JAQing off is a common tactic when distorting the truth, you should learn to identify it. Watch 2 mins of Tucker and it’s as clear as day.

> I don't care if you manage to run it at 3p per mile. If that offsets the extra 10-20k£ (bingo) and time wasted while charging (bingo), go for it.

I’m on a lease. No upfront cost. My time spent waiting to charge is 0 mins - I actually spend less time waiting than you wait filling up your ICE. It charges while I sleep. If you spend 5 minutes a week filling up that equates to 4 hours a year you are standing at a pump that I don’t have to.

> Just as long as I'm not subsidizing it

You wouldn’t like a world like that. We subsidise innovation all the time. And we would have to remove subsidies for fossil fuels too to be fair, which would be bad news all round since we still need it.

> your EV does not put me in danger, (bingo)

thoroughly debunked I think. No point in going over it again but it does appear on the bingo card.

> and nobody is forcing me to get one, and you pay for all the infrastructure that has to be fixed or upgraded due to increased EV usage. That includes: roads, parking garages made to carry double the weight of current ones(bingo),

Forced? Do what you like. Roads? Good news, they can use the same roads as normal cars!

Let’s look at weights to debunk your weight claim: https://www.admiral.com/magazine/guides/motor/electric-car-m...

> On average, an EV weighs 200-300kg more than a petrol car because of the weight of the battery and electric motors.

Let’s look at some car figures to compare: https://www.quora.com/Is-a-Tesla-heavier-than-an-ICE-car-of-... Tesla Model S - Curb weight 4,647 lbs Audi A8 - Curb weight 4,751 lbs BMW 7 series - Curb weight 4,244 - 4,848 lbs Tesla Model 3 - Curb weight 3,627 to 4,072 lbs Audi A4 - Curb weight 3,450 to 3,627 lbs BMW 3 series - 3,582 to 4,010 lbs

Looks like you’ll be banning German ICE vehicles from car parks too?

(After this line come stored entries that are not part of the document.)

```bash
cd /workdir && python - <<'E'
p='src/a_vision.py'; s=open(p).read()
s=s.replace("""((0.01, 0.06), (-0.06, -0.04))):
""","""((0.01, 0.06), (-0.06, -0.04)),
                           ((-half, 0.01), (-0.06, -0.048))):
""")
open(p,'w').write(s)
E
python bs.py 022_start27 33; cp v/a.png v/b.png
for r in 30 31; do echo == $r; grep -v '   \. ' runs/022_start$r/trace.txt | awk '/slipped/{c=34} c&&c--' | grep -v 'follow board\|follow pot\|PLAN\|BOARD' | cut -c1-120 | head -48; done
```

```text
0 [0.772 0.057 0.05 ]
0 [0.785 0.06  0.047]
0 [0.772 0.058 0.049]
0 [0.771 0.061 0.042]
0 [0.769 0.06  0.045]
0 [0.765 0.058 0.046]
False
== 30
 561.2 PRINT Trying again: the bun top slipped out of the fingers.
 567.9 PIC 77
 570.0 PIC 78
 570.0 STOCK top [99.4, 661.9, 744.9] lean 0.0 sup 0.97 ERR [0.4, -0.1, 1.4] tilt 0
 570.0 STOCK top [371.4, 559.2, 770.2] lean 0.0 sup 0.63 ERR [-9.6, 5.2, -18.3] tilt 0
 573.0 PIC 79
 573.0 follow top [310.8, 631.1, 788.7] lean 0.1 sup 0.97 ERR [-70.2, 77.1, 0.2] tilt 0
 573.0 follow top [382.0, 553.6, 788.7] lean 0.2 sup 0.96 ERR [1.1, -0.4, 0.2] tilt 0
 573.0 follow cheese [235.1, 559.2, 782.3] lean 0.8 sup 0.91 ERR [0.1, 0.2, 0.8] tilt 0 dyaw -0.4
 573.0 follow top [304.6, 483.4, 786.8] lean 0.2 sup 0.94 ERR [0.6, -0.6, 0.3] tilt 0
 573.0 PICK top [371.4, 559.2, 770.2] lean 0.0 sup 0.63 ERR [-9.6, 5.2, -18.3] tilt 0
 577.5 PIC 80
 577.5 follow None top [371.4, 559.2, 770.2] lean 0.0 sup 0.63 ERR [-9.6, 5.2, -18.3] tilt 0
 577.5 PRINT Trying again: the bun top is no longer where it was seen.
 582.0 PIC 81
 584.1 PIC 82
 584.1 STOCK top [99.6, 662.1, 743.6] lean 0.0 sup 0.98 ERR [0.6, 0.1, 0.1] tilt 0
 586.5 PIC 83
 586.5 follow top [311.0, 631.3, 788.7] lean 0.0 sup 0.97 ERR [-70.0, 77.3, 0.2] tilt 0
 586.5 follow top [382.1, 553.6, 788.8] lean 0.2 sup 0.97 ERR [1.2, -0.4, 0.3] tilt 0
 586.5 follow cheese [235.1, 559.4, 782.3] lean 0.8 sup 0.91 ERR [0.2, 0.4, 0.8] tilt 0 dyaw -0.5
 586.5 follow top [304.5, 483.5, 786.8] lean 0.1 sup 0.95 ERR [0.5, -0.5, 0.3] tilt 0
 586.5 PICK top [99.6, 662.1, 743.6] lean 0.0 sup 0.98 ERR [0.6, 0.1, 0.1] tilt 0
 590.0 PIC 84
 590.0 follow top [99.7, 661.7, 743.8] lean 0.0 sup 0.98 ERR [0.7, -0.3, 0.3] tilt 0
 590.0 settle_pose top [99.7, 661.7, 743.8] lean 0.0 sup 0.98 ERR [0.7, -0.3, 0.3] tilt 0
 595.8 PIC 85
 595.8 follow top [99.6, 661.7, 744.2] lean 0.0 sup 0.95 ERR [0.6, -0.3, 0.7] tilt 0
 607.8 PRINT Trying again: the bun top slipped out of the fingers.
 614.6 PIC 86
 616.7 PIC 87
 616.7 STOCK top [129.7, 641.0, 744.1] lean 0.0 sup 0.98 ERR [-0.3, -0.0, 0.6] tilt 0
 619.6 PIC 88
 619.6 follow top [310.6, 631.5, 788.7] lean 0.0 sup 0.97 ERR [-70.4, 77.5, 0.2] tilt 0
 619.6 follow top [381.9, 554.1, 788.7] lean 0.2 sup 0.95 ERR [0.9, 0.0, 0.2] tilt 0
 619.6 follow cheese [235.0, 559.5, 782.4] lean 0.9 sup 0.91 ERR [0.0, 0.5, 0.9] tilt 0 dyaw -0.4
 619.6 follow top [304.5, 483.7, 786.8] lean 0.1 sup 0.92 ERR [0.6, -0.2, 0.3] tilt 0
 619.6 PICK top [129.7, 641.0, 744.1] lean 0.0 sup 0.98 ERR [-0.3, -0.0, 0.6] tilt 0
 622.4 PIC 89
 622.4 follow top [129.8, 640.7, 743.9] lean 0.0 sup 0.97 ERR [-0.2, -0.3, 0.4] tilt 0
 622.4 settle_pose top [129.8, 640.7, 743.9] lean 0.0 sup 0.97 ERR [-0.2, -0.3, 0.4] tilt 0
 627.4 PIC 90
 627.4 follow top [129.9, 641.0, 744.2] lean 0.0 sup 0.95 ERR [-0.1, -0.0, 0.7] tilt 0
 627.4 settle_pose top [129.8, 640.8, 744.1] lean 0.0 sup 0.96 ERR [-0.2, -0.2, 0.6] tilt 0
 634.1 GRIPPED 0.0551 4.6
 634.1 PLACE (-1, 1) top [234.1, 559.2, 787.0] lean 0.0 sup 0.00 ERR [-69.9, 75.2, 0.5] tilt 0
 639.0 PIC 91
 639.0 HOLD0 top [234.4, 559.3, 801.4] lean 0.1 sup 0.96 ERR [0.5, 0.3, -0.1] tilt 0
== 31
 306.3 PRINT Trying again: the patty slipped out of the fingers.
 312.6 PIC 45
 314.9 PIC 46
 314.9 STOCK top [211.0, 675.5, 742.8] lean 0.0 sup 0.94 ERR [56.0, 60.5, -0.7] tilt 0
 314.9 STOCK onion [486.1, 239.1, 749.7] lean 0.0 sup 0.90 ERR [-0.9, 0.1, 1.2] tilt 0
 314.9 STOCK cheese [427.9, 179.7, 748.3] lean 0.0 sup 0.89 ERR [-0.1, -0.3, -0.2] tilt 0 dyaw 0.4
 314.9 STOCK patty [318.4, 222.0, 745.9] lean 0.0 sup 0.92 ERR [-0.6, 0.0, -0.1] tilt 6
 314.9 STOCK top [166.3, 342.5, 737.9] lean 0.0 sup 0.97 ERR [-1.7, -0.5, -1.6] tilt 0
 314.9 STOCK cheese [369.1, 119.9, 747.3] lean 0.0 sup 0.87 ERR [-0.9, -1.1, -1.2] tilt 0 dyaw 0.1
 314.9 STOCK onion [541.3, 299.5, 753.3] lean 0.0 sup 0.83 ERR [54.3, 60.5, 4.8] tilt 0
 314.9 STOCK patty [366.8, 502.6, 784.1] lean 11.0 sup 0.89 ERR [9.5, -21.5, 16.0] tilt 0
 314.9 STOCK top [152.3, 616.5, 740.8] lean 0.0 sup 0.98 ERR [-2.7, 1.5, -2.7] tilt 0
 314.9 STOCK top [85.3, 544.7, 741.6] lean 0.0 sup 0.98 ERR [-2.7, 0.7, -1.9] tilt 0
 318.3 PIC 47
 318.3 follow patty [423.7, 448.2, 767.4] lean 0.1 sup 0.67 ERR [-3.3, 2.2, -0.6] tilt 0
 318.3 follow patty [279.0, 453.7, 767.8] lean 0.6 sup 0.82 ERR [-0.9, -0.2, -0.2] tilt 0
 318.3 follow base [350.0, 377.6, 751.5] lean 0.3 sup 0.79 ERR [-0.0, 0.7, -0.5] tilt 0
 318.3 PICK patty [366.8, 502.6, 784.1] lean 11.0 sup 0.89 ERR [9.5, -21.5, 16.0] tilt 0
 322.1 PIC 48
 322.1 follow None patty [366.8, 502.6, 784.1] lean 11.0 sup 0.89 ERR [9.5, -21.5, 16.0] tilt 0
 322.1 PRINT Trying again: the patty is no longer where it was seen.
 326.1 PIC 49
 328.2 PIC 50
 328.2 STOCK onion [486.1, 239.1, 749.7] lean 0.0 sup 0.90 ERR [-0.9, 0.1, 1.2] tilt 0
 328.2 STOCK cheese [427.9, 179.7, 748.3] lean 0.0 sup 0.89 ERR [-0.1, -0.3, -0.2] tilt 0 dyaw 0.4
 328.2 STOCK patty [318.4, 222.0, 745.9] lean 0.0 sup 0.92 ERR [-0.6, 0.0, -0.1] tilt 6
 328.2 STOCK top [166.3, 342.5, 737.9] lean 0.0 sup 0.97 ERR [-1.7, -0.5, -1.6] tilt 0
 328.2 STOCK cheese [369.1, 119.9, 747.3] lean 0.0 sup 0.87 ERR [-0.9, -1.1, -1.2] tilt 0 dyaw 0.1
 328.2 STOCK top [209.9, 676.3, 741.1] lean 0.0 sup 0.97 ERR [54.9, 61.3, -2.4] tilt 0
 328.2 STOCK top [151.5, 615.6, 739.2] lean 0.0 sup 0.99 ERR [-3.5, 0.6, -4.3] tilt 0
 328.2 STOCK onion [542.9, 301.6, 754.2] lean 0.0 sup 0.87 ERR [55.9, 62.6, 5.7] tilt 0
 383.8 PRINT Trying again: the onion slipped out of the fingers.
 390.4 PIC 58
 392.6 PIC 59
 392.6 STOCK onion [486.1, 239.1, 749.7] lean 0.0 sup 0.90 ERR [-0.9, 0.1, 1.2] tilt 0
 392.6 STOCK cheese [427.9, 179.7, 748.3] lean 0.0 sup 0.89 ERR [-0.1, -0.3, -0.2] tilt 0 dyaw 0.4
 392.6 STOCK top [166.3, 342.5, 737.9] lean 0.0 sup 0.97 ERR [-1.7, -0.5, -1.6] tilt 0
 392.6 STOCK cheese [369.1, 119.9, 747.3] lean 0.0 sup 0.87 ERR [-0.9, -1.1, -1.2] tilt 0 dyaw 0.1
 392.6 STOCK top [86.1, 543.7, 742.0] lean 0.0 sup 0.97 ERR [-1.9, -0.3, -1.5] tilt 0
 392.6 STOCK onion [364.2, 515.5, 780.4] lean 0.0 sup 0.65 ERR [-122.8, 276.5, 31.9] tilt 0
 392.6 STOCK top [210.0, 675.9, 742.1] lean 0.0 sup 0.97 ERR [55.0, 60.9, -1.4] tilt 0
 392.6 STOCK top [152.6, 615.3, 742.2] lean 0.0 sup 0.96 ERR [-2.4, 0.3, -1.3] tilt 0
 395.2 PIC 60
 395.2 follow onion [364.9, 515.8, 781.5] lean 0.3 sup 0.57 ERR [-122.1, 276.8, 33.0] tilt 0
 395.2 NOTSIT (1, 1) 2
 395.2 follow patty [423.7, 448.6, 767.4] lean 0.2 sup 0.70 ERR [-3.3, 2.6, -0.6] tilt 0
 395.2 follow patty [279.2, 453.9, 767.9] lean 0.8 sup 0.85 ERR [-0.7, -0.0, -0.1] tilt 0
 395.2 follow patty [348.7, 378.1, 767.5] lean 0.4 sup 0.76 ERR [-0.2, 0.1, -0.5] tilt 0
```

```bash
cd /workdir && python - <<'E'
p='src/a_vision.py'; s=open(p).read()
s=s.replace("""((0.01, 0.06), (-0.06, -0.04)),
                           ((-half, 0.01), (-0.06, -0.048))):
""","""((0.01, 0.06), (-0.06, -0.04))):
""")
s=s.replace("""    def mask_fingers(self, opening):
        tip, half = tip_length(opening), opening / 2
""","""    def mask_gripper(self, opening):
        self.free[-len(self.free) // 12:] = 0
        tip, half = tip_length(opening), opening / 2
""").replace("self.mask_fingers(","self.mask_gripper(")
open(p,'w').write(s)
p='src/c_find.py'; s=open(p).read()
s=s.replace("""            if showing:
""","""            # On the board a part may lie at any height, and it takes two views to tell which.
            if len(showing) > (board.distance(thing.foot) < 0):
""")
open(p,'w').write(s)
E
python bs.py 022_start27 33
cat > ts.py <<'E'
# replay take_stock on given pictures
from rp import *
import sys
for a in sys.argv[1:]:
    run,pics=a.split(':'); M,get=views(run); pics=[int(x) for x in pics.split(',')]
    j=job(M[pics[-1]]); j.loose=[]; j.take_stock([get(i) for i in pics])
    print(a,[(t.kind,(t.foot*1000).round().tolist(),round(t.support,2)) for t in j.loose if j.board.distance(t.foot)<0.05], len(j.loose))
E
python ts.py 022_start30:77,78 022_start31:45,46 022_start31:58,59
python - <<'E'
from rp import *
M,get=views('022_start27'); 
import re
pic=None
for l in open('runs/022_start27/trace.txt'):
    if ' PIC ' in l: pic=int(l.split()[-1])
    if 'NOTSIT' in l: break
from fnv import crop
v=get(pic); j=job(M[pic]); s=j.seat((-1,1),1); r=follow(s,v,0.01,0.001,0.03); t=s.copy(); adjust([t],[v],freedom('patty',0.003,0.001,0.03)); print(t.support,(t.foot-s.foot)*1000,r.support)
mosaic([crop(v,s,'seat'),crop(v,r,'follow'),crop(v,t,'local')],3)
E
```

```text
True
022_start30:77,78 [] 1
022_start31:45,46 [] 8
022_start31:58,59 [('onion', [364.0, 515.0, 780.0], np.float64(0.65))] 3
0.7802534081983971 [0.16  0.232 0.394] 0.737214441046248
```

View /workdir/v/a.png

> EV sales would be even more pathetic… EV sales ARE slowing

Slowing… by still rising as expected? The pace of growth is slowing. Just because you are accelerating less doesn’t mean you are slowing. The headlines would have you believe sales are going down.

> LONDON, Jan 11 (Reuters) - Global sales of fully electric and plug-in hybrid vehicles (PHEVs) rose 31% in 2023, down from 60% growth in 2022, according to market research firm Rho Motion.

> "The pace of growth is slowing, but that's what's expected in growing markets like this," Rho Motion data manager Charles Lester told Reuters. "You can't double every year."

> Lester said global EV sales last year were largely in line with the 30% growth Rho Motion had forecast. For 2024, the firm forecasts global EV sales growth of between 25% and 30%.

https://www.reuters.com/business/autos-transportation/global...

> fire suppression systems (bingo, duplicate), power plants (bingo), and power distribution systems(bingo).

The UK national grid got so fed up with people spreading nonsense about the grid it made a page about it:

https://www.nationalgrid.com/stories/journey-to-net-zero/ele...

Key point:

> The highest peak electricity demand in the UK in recent years was 62GW in 2002. Since then, the nation’s peak demand has fallen by roughly 16% due to improvements in energy efficiency.

> Even if we all switched to EVs overnight, we estimate demand would only increase by around 10%. So we’d still be using less power as a nation than we did in 2002, and this is well within the range the grid can capably handle.

Not sure if I covered everything but it gets exhausting addressing every point knowing that you’ll just ignore them and pull out more of the bingo points.

I don’t think there is much point in continuing. There is a narrative that you want to believe and that’s that. YouTube has claimed another victim. It’s sad to see since it happened to a few of my friends with Covid misinformation and they are also eating up this EV stuff same as you. Same story playing out again, despite excess mortality proving them wrong about the covid stuff. The worst part is it’s not even the persons fault, they are just impressionable and the algorithms feed it.


Just to be clear, I did not back down from this argument even after we both said we will not continue. You said several things I disagree with and misrepresented my points again. I think you are arguing in bad faith in this whole thread, just to troll me. I would have replied to your final wall of text but there is no reply button under the message. I guess we hit the reply limit. Just as well since we both kinda wanted to stop anyway.


You just had your ass handed to you on a platter several times.

You've proven again and again that you have terrible sources of information, you believe unsubstantiated calculated lies, and you repeat them as truth, and refuse to stop believing and repeating them once you're presented with better more correct information. Why should anyone trust anything you have to say?


Wow you are delusional. You've refused to acknowledge any of my points, authoritative sources, reasonable conjectures, etc. All while assuming this holier than thou snobbish attitude. I am only stopping because this conversation is unproductive, like arguing with a religious zealot, and not because my arguments are wrong. You're an obstinate cuck, repeating marketing lies and political propaganda, with delusious of grandeur. I am ashamed to have wasted my time talking to you because I should have known you were disingenuous from the second reply. Happy trolling, asshole.


>More bingo points, I’ll call them out for people following at home.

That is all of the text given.